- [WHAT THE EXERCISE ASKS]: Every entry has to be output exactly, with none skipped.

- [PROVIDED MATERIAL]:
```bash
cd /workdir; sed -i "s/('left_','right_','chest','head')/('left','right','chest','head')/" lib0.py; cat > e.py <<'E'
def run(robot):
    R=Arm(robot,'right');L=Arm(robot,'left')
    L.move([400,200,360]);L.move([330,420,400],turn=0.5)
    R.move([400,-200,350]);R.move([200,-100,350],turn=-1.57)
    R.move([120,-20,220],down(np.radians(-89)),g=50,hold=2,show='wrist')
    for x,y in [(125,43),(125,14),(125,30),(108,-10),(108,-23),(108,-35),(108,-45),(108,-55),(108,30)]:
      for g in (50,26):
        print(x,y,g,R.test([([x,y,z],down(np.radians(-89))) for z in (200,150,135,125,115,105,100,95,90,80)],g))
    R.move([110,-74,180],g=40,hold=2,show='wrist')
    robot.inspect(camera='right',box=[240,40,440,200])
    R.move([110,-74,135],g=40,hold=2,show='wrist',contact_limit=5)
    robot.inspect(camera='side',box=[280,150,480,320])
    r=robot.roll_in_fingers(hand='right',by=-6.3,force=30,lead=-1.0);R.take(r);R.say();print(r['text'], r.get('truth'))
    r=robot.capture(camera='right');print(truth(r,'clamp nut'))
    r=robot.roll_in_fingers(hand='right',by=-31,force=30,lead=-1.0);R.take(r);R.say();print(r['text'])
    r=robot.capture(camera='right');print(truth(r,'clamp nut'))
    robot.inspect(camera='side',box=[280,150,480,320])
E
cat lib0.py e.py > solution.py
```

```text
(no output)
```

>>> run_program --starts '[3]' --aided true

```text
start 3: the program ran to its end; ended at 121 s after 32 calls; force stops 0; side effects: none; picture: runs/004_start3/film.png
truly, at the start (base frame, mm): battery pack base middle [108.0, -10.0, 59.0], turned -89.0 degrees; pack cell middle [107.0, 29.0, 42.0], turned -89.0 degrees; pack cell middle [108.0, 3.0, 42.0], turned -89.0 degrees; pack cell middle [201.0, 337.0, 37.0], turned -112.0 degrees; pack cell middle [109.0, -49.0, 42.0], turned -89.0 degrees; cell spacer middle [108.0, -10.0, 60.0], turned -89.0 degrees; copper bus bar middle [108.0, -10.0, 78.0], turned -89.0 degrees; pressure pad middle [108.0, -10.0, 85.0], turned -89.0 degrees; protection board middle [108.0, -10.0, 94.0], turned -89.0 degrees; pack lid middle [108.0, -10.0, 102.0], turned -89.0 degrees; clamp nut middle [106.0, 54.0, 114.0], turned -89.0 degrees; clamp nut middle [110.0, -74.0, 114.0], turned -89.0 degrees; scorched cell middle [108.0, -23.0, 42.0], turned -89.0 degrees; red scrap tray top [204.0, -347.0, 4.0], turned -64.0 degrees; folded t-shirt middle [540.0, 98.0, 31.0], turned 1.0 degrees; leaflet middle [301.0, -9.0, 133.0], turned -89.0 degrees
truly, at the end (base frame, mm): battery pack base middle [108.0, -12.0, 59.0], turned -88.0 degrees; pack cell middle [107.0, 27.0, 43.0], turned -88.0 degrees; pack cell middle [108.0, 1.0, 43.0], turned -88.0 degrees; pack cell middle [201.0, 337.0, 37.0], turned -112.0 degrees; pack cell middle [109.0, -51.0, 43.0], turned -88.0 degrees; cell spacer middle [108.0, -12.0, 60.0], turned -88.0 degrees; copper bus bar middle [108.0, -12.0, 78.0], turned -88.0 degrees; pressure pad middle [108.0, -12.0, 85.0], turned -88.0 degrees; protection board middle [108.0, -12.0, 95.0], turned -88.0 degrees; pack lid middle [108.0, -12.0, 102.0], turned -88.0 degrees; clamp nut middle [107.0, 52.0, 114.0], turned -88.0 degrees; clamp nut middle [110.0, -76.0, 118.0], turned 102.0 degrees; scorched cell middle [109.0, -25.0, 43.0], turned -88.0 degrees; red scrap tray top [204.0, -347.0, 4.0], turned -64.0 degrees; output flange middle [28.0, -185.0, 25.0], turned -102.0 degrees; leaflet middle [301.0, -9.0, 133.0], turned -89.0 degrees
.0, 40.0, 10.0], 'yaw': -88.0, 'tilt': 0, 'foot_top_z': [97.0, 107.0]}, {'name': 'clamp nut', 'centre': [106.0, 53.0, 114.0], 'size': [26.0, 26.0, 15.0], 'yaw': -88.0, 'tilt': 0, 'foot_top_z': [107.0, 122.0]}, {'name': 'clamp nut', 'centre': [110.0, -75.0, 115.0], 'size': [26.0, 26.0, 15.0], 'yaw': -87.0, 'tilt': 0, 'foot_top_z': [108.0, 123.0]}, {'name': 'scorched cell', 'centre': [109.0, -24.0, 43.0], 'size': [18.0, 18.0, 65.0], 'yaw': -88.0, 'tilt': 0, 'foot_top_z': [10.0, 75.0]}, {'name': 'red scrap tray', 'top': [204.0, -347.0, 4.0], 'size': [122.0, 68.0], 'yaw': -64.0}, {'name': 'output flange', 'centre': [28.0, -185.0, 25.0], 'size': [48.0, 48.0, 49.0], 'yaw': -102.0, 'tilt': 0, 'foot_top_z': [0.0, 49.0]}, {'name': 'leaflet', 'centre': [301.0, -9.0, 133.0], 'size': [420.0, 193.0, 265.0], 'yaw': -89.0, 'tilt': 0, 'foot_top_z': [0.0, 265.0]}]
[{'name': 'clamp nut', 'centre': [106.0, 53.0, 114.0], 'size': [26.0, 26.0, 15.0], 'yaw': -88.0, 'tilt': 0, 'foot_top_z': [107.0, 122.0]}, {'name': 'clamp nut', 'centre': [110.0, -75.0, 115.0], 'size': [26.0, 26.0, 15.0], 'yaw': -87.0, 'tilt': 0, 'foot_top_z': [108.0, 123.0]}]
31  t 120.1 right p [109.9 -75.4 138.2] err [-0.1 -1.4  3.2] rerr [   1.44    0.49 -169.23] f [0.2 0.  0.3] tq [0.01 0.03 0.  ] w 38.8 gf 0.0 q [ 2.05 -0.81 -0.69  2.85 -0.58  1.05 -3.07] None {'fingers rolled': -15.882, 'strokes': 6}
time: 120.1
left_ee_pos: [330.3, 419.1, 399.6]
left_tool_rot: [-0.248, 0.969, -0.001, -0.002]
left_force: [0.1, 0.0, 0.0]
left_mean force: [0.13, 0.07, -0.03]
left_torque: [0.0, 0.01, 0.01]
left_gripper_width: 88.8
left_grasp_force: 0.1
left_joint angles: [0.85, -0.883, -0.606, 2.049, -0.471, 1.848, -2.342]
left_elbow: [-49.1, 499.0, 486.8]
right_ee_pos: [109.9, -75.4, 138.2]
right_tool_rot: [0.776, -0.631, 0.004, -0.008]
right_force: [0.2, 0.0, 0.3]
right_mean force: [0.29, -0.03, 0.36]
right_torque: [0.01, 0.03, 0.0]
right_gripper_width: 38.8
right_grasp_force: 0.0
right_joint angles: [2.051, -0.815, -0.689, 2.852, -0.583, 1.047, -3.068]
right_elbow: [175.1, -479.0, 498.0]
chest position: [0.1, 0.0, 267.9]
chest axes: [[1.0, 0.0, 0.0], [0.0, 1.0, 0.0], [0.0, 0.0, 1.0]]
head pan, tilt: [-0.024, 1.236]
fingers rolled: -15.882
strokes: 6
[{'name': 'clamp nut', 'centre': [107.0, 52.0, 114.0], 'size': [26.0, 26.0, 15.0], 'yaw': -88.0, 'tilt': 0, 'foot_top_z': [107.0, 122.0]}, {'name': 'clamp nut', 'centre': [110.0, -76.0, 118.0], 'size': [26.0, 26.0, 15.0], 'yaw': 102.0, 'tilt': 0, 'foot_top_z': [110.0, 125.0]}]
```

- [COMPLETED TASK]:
```bash
cd /workdir; sed -i "s/('left_','right_','chest','head')/('left','right','chest','head')/" lib0.py; cat > e.py <<'E'
def run(robot):
    R=Arm(robot,'right');L=Arm(robot,'left')
    L.move([400,200,360]);L.move([330,420,400],turn=0.5)
    R.move([400,-200,350]);R.move([200,-100,350],turn=-1.57)
    R.move([120,-20,220],down(np.radians(-89)),g=50,hold=2,show='wrist')
    for x,y in [(125,43),(125,14),(125,30),(108,-10),(108,-23),(108,-35),(108,-45),(108,-55),(108,30)]:
      for g in (50,26):
        print(x,y,g,R.test([([x,y,z],down(np.radians(-89))) for z in (200,150,135,125,115,105,100,95,90,80)],g))
    R.move([110,-74,180],g=40,hold=2,show='wrist')
    robot.inspect(camera='right',box=[240,40,440,200])
    R.move([110,-74,135],g=40,hold=2,show='wrist',contact_limit=5)
    robot.inspect(camera='side',box=[280,150,480,320])
    r=robot.roll_in_fingers(hand='right',by=-6.3,force=30,lead=-1.0);R.take(r);R.say();print(r['text'], r.get('truth'))
    r=robot.capture(camera='right');print(truth(r,'clamp nut'))
    r=robot.roll_in_fingers(hand='right',by=-31,force=30,lead=-1.0);R.take(r);R.say();print(r['text'])
    r=robot.capture(camera='right');print(truth(r,'clamp nut'))
    robot.inspect(camera='side',box=[280,150,480,320])
E
cat lib0.py e.py > solution.py
```

```text
(no output)
```

>>> run_program --starts '[3]' --aided true

```text
start 3: the program ran to its end; ended at 121 s after 32 calls; force stops 0; side effects: none; picture: runs/004_start3/film.png
truly, at the start (base frame, mm): battery pack base middle [108.0, -10.0, 59.0], turned -89.0 degrees; pack cell middle [107.0, 29.0, 42.0], turned -89.0 degrees; pack cell middle [108.0, 3.0, 42.0], turned -89.0 degrees; pack cell middle [201.0, 337.0, 37.0], turned -112.0 degrees; pack cell middle [109.0, -49.0, 42.0], turned -89.0 degrees; cell spacer middle [108.0, -10.0, 60.0], turned -89.0 degrees; copper bus bar middle [108.0, -10.0, 78.0], turned -89.0 degrees; pressure pad middle [108.0, -10.0, 85.0], turned -89.0 degrees; protection board middle [108.0, -10.0, 94.0], turned -89.0 degrees; pack lid middle [108.0, -10.0, 102.0], turned -89.0 degrees; clamp nut middle [106.0, 54.0, 114.0], turned -89.0 degrees; clamp nut middle [110.0, -74.0, 114.0], turned -89.0 degrees; scorched cell middle [108.0, -23.0, 42.0], turned -89.0 degrees; red scrap tray top [204.0, -347.0, 4.0], turned -64.0 degrees; folded t-shirt middle [540.0, 98.0, 31.0], turned 1.0 degrees; leaflet middle [301.0, -9.0, 133.0], turned -89.0 degrees
truly, at the end (base frame, mm): battery pack base middle [108.0, -12.0, 59.0], turned -88.0 degrees; pack cell middle [107.0, 27.0, 43.0], turned -88.0 degrees; pack cell middle [108.0, 1.0, 43.0], turned -88.0 degrees; pack cell middle [201.0, 337.0, 37.0], turned -112.0 degrees; pack cell middle [109.0, -51.0, 43.0], turned -88.0 degrees; cell spacer middle [108.0, -12.0, 60.0], turned -88.0 degrees; copper bus bar middle [108.0, -12.0, 78.0], turned -88.0 degrees; pressure pad middle [108.0, -12.0, 85.0], turned -88.0 degrees; protection board middle [108.0, -12.0, 95.0], turned -88.0 degrees; pack lid middle [108.0, -12.0, 102.0], turned -88.0 degrees; clamp nut middle [107.0, 52.0, 114.0], turned -88.0 degrees; clamp nut middle [110.0, -76.0, 118.0], turned 102.0 degrees; scorched cell middle [109.0, -25.0, 43.0], turned -88.0 degrees; red scrap tray top [204.0, -347.0, 4.0], turned -64.0 degrees; output flange middle [28.0, -185.0, 25.0], turned -102.0 degrees; leaflet middle [301.0, -9.0, 133.0], turned -89.0 degrees
.0, 40.0, 10.0], 'yaw': -88.0, 'tilt': 0, 'foot_top_z': [97.0, 107.0]}, {'name': 'clamp nut', 'centre': [106.0, 53.0, 114.0], 'size': [26.0, 26.0, 15.0], 'yaw': -88.0, 'tilt': 0, 'foot_top_z': [107.0, 122.0]}, {'name': 'clamp nut', 'centre': [110.0, -75.0, 115.0], 'size': [26.0, 26.0, 15.0], 'yaw': -87.0, 'tilt': 0, 'foot_top_z': [108.0, 123.0]}, {'name': 'scorched cell', 'centre': [109.0, -24.0, 43.0], 'size': [18.0, 18.0, 65.0], 'yaw': -88.0, 'tilt': 0, 'foot_top_z': [10.0, 75.0]}, {'name': 'red scrap tray', 'top': [204.0, -347.0, 4.0], 'size': [122.0, 68.0], 'yaw': -64.0}, {'name': 'output flange', 'centre': [28.0, -185.0, 25.0], 'size': [48.0, 48.0, 49.0], 'yaw': -102.0, 'tilt': 0, 'foot_top_z': [0.0, 49.0]}, {'name': 'leaflet', 'centre': [301.0, -9.0, 133.0], 'size': [420.0, 193.0, 265.0], 'yaw': -89.0, 'tilt': 0, 'foot_top_z': [0.0, 265.0]}]
[{'name': 'clamp nut', 'centre': [106.0, 53.0, 114.0], 'size': [26.0, 26.0, 15.0], 'yaw': -88.0, 'tilt': 0, 'foot_top_z': [107.0, 122.0]}, {'name': 'clamp nut', 'centre': [110.0, -75.0, 115.0], 'size': [26.0, 26.0, 15.0], 'yaw': -87.0, 'tilt': 0, 'foot_top_z': [108.0, 123.0]}]
31  t 120.1 right p [109.9 -75.4 138.2] err [-0.1 -1.4  3.2] rerr [   1.44    0.49 -169.23] f [0.2 0.  0.3] tq [0.01 0.03 0.  ] w 38.8 gf 0.0 q [ 2.05 -0.81 -0.69  2.85 -0.58  1.05 -3.07] None {'fingers rolled': -15.882, 'strokes': 6}
time: 120.1
left_ee_pos: [330.3, 419.1, 399.6]
left_tool_rot: [-0.248, 0.969, -0.001, -0.002]
left_force: [0.1, 0.0, 0.0]
left_mean force: [0.13, 0.07, -0.03]
left_torque: [0.0, 0.01, 0.01]
left_gripper_width: 88.8
left_grasp_force: 0.1
left_joint angles: [0.85, -0.883, -0.606, 2.049, -0.471, 1.848, -2.342]
left_elbow: [-49.1, 499.0, 486.8]
right_ee_pos: [109.9, -75.4, 138.2]
right_tool_rot: [0.776, -0.631, 0.004, -0.008]
right_force: [0.2, 0.0, 0.3]
right_mean force: [0.29, -0.03, 0.36]
right_torque: [0.01, 0.03, 0.0]
right_gripper_width: 38.8
right_grasp_force: 0.0
right_joint angles: [2.051, -0.815, -0.689, 2.852, -0.583, 1.047, -3.068]
right_elbow: [175.1, -479.0, 498.0]
chest position: [0.1, 0.0, 267.9]
chest axes: [[1.0, 0.0, 0.0], [0.0, 1.0, 0.0], [0.0, 0.0, 1.0]]
head pan, tilt: [-0.024, 1.236]
fingers rolled: -15.882
strokes: 6
[{'name': 'clamp nut', 'centre': [107.0, 52.0, 114.0], 'size': [26.0, 26.0, 15.0], 'yaw': -88.0, 'tilt': 0, 'foot_top_z': [107.0, 122.0]}, {'name': 'clamp nut', 'centre': [110.0, -76.0, 118.0], 'size': [26.0, 26.0, 15.0], 'yaw': 102.0, 'tilt': 0, 'foot_top_z': [110.0, 125.0]}]
```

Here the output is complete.